Bachelor of Science (B.S.). Bachelor of Arts (B.A.) in Microbiology, Biology, Physical Science or related field.
Strong technical and general problem solving skills.
Strong aseptic technique and understanding of microbiology.
Training of personnel.
Familiar with ISO 9000/ISO 13485 Quality System Standards, ISO 14644 Cleanrooms and Associated Controlled Environments, FDA Quality System Regulations, GMPs, and/or other international medical device regulations.
Familiarity with ISO standards, USP, EP, and JP.
Knowledge of activities required to test product and monitor the manufacturing environment for microbiological character.
Ability to work with company staff and communicate effectively throughout the organization is essential.
Excellent written and oral communication skills.
This position is not eligible for employer-sponsored work authorization.

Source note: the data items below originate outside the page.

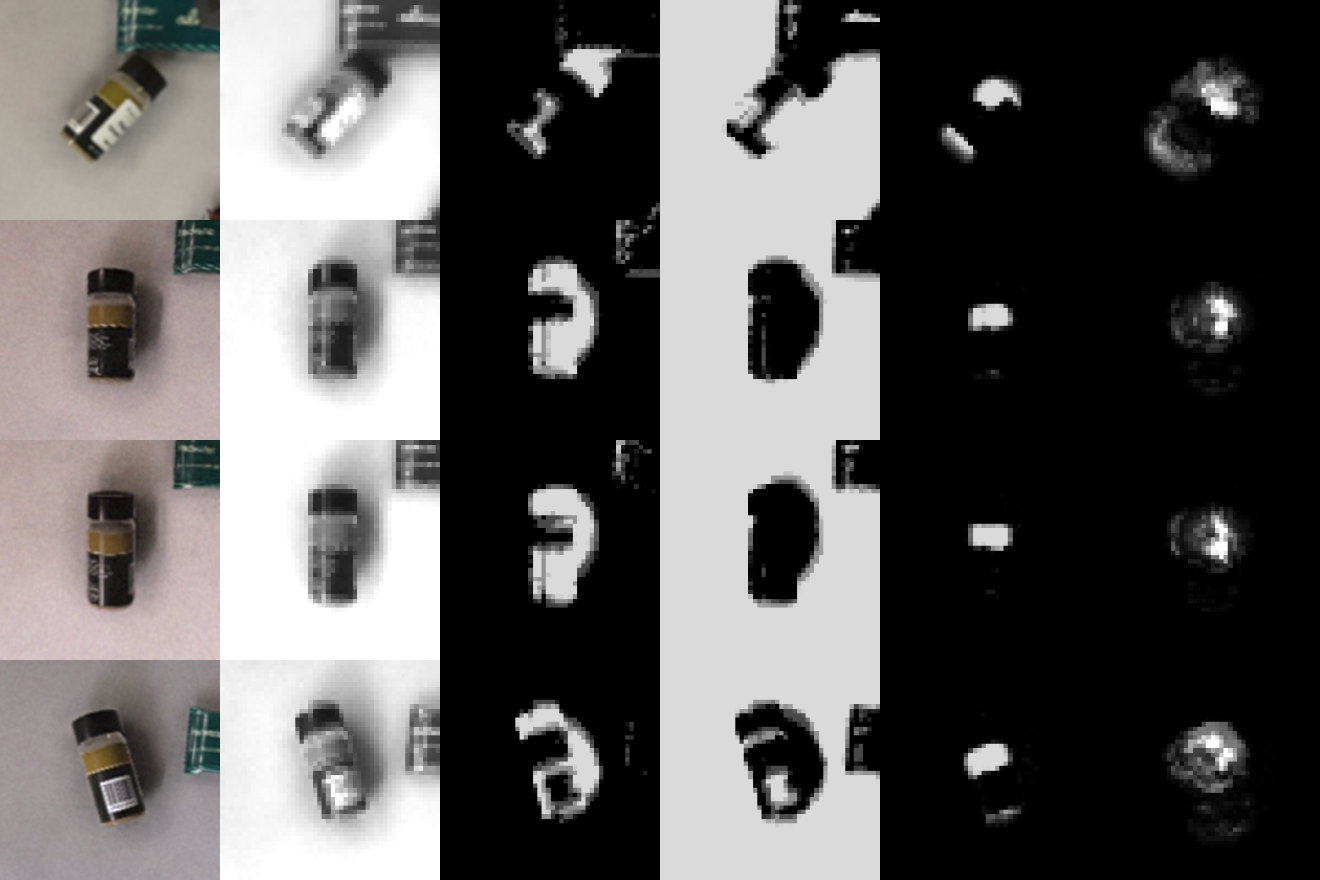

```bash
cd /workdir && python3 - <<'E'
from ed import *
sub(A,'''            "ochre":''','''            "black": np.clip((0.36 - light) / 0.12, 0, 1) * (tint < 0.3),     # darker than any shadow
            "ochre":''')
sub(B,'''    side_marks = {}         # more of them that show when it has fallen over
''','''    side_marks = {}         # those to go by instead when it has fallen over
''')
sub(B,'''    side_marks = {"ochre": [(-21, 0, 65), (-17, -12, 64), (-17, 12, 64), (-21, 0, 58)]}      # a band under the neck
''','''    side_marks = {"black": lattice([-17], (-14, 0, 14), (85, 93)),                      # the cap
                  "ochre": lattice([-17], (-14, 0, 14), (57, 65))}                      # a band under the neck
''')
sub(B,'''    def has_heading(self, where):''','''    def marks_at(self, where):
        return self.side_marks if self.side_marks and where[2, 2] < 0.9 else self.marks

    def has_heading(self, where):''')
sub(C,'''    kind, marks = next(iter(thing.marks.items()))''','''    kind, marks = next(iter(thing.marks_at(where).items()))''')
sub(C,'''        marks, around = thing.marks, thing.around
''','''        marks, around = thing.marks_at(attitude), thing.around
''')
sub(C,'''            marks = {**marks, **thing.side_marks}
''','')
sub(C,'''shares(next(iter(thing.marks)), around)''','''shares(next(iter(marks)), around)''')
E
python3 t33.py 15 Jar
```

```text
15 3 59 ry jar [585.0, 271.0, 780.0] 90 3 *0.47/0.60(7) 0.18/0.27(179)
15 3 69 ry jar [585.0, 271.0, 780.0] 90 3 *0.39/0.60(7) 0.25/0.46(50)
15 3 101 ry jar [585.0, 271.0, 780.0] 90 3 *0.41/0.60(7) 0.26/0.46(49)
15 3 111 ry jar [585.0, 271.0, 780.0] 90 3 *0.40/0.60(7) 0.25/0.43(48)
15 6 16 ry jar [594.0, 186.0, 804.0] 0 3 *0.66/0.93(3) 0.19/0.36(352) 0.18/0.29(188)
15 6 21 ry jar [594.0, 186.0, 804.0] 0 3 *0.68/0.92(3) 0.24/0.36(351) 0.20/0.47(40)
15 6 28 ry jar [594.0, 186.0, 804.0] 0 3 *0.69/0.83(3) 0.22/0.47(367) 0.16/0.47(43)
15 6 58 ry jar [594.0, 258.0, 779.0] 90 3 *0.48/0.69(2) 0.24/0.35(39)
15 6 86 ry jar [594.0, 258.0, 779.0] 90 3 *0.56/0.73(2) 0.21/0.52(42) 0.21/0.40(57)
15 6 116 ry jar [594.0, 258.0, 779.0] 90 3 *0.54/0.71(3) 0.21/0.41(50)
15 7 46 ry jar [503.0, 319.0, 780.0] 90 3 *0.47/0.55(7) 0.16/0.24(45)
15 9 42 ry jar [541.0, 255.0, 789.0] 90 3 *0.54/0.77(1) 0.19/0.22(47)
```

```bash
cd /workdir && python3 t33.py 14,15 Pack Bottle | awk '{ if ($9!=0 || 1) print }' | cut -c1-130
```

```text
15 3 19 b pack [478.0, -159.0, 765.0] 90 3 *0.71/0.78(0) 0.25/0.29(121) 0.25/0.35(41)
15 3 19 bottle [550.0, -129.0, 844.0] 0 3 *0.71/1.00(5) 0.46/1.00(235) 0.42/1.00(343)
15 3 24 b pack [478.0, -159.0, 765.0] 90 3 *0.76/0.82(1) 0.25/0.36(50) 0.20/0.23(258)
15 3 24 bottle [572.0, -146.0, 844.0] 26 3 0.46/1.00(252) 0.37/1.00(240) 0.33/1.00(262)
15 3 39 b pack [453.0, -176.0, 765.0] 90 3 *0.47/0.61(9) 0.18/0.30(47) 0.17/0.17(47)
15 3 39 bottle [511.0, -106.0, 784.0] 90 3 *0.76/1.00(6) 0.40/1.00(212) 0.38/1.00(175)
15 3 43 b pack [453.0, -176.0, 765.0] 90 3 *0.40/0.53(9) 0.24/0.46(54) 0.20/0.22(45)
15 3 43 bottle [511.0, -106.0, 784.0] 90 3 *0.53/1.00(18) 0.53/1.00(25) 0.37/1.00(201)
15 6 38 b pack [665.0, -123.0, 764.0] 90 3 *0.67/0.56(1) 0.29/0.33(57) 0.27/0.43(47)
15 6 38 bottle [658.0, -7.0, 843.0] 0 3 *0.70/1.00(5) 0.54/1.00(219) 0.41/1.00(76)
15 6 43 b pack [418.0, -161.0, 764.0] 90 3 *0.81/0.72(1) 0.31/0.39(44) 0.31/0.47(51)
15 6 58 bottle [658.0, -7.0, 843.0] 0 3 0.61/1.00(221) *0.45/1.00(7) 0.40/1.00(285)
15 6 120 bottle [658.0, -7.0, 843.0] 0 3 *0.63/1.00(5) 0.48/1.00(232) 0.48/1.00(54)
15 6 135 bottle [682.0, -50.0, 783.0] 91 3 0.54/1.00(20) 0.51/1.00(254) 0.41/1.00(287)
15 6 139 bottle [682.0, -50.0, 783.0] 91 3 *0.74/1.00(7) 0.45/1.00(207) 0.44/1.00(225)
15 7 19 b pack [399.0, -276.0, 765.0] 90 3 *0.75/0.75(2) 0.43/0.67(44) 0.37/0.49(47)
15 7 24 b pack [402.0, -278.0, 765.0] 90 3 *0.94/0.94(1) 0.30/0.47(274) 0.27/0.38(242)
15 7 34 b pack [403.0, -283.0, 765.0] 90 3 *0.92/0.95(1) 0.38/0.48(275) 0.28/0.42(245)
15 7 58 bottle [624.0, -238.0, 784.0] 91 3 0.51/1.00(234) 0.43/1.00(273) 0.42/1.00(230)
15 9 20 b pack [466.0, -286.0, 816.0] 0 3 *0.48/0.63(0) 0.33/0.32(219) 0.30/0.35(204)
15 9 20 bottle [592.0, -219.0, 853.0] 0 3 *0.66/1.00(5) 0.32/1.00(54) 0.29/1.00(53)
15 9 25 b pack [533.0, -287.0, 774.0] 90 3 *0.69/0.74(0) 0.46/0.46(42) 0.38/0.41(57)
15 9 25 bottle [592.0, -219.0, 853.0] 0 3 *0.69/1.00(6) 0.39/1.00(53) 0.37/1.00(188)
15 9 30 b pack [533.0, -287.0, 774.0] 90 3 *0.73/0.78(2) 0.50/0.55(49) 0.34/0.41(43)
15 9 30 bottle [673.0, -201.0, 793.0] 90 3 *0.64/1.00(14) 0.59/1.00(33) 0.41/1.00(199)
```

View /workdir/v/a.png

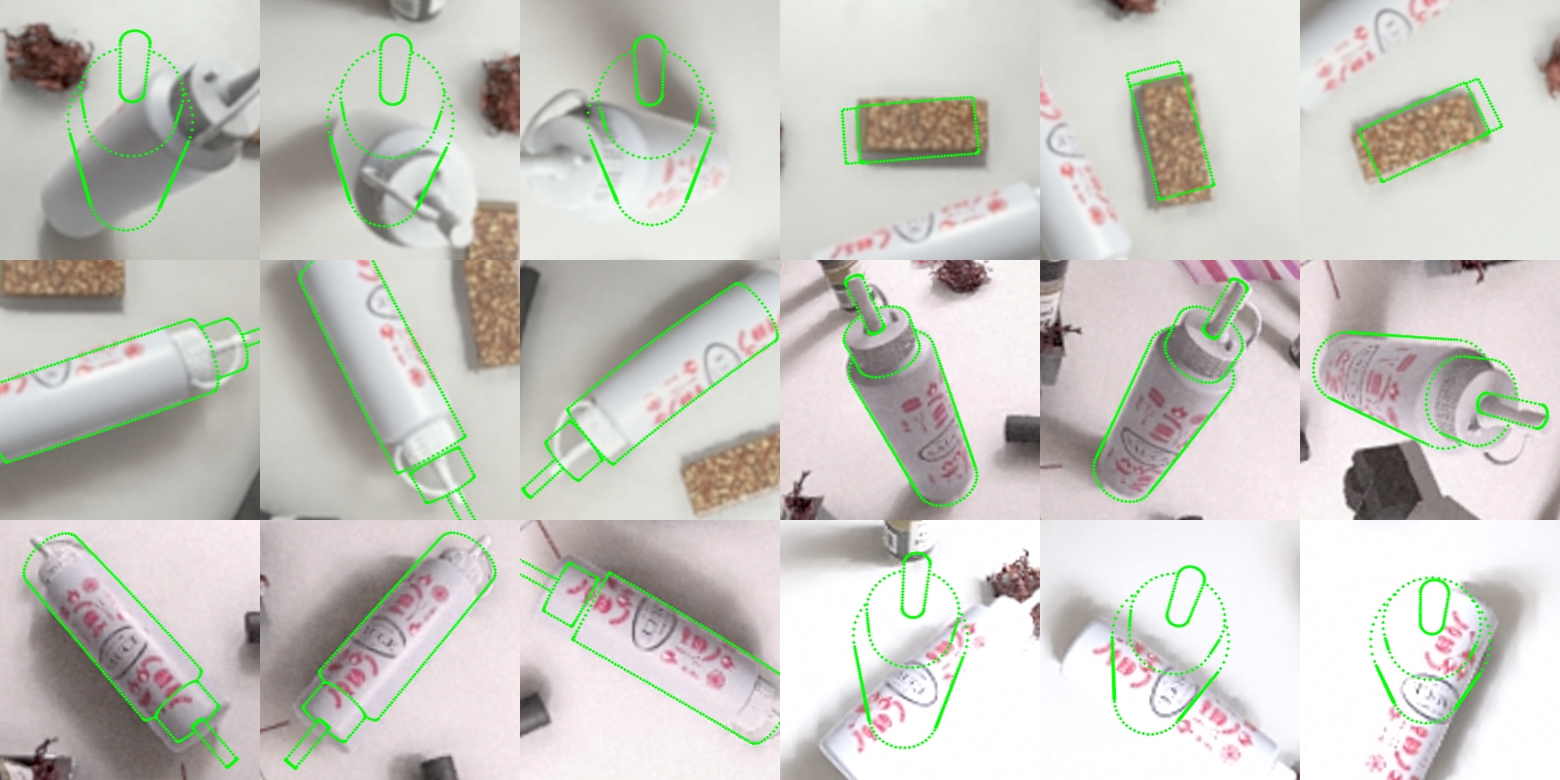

Applicants must be legally authorized to work in the United States without the need for current or future employer-sponsored work authorization.

Nice To Haves

Experience in Quality Laboratory.
GLP/GMP experience.
Pharmaceutical experience and/or other regulated industry or similar experience.
Experience with the sterilization of medical devices including Steam, EtO, and Gamma processes, and testing methods associated with those processes.

Responsibilities

Quality Testing Perform Endotoxin and Bioburden testing per established procedures.
Perform Environmental Monitoring (EM) of the Cleanrooms as required.
Perform quality analysis of the water systems for the manufacturing sites as required.
Documentation Perform quality review for microbiological testing/EM monitoring data.
Coordinate and maintain associated databases for all microbiological data and provide support to other departments as required.
Monitor microbiological trends in their respective areas and respond appropriately.
Write, revise, and review related Standard Operating Procedures (SOPs) and Department related Protocols.
Perform root cause analysis for microbial excursions and other microbiology investigations.
Write and review investigations of microbial excursions and other microbiology investigations.
Monitor the manufacturing and quality assurance activities associated with the sterilization of Merz Aesthetics Medical products.
Validation Support Maintain an elevated level of expertise in current regulatory requirements, including FDA Quality System Regulations, and ISO standards.
Participate in audits and as part of cross-functional teams with other functional areas and facilities as an SME (Subject Matter Expert).
Manufacturing Support Support sterilization, product, process, environmental and cleaning validations as required to ensure product quality and Quality System requirements are met.